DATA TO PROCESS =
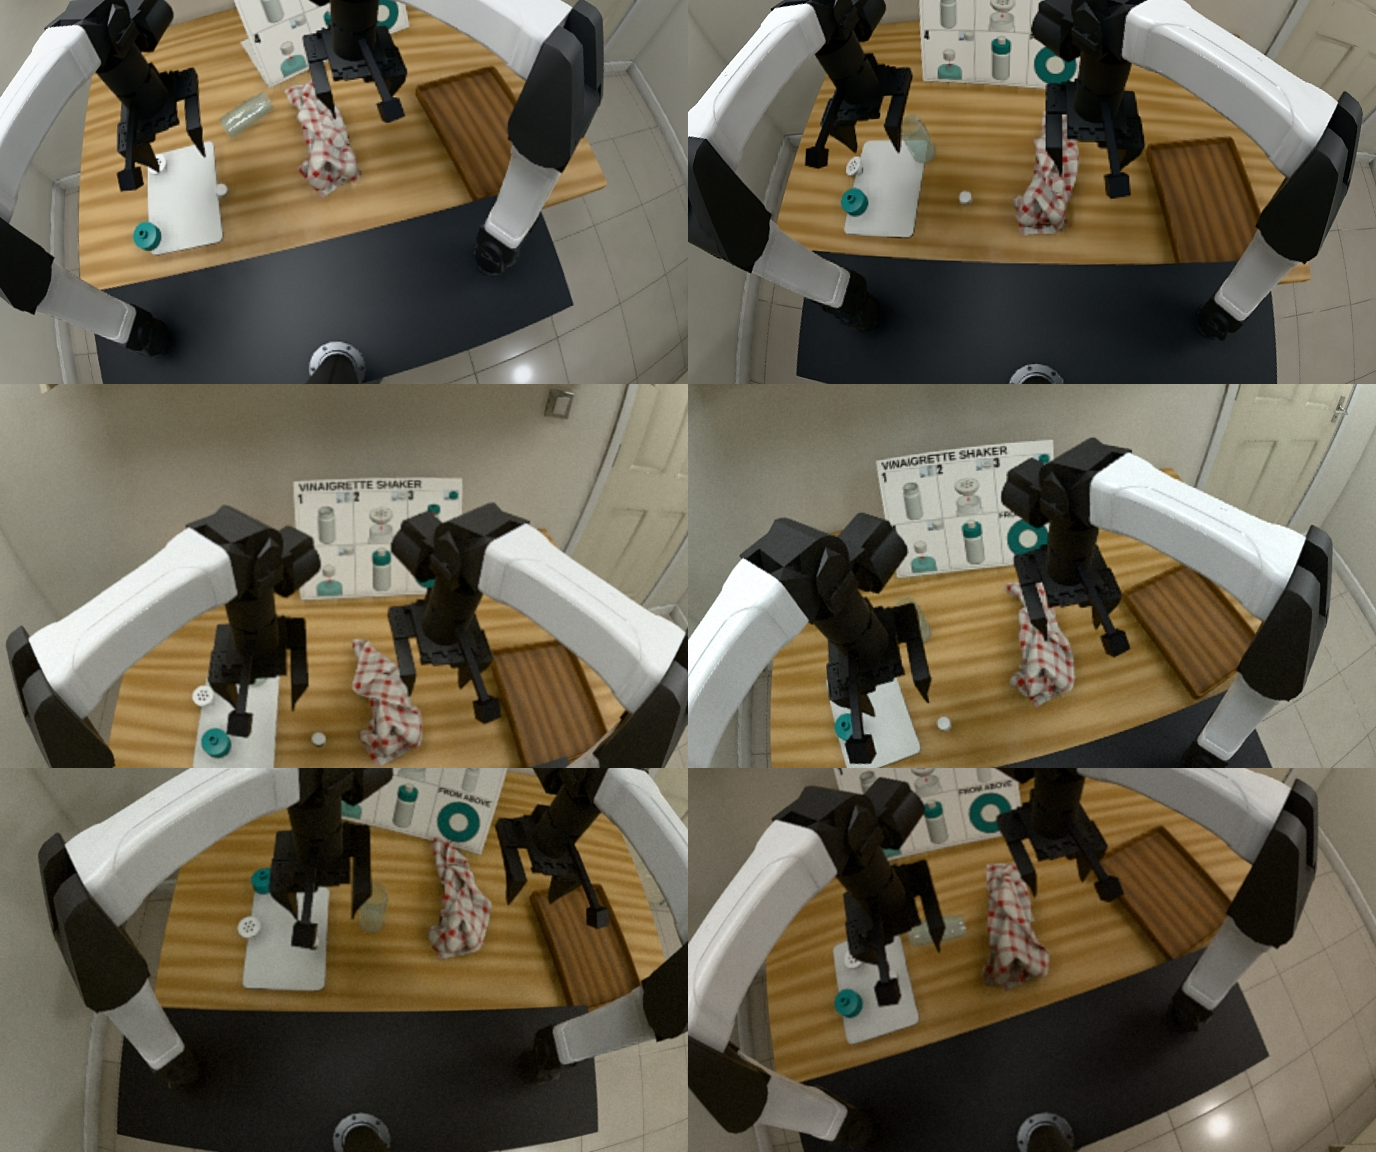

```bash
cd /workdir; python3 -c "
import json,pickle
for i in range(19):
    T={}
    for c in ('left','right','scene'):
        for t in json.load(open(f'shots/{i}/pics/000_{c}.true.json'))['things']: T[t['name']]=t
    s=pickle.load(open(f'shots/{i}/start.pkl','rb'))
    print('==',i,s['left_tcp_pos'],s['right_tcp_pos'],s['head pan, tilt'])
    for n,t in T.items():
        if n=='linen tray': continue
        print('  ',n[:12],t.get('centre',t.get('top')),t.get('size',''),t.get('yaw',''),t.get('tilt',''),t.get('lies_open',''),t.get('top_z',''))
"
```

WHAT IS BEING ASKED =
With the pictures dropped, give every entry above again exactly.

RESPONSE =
```bash
cd /workdir; python3 -c "
import json,pickle
for i in range(19):
    T={}
    for c in ('left','right','scene'):
        for t in json.load(open(f'shots/{i}/pics/000_{c}.true.json'))['things']: T[t['name']]=t
    s=pickle.load(open(f'shots/{i}/start.pkl','rb'))
    print('==',i,s['left_tcp_pos'],s['right_tcp_pos'],s['head pan, tilt'])
    for n,t in T.items():
        if n=='linen tray': continue
        print('  ',n[:12],t.get('centre',t.get('top')),t.get('size',''),t.get('yaw',''),t.get('tilt',''),t.get('lies_open',''),t.get('top_z',''))
"
```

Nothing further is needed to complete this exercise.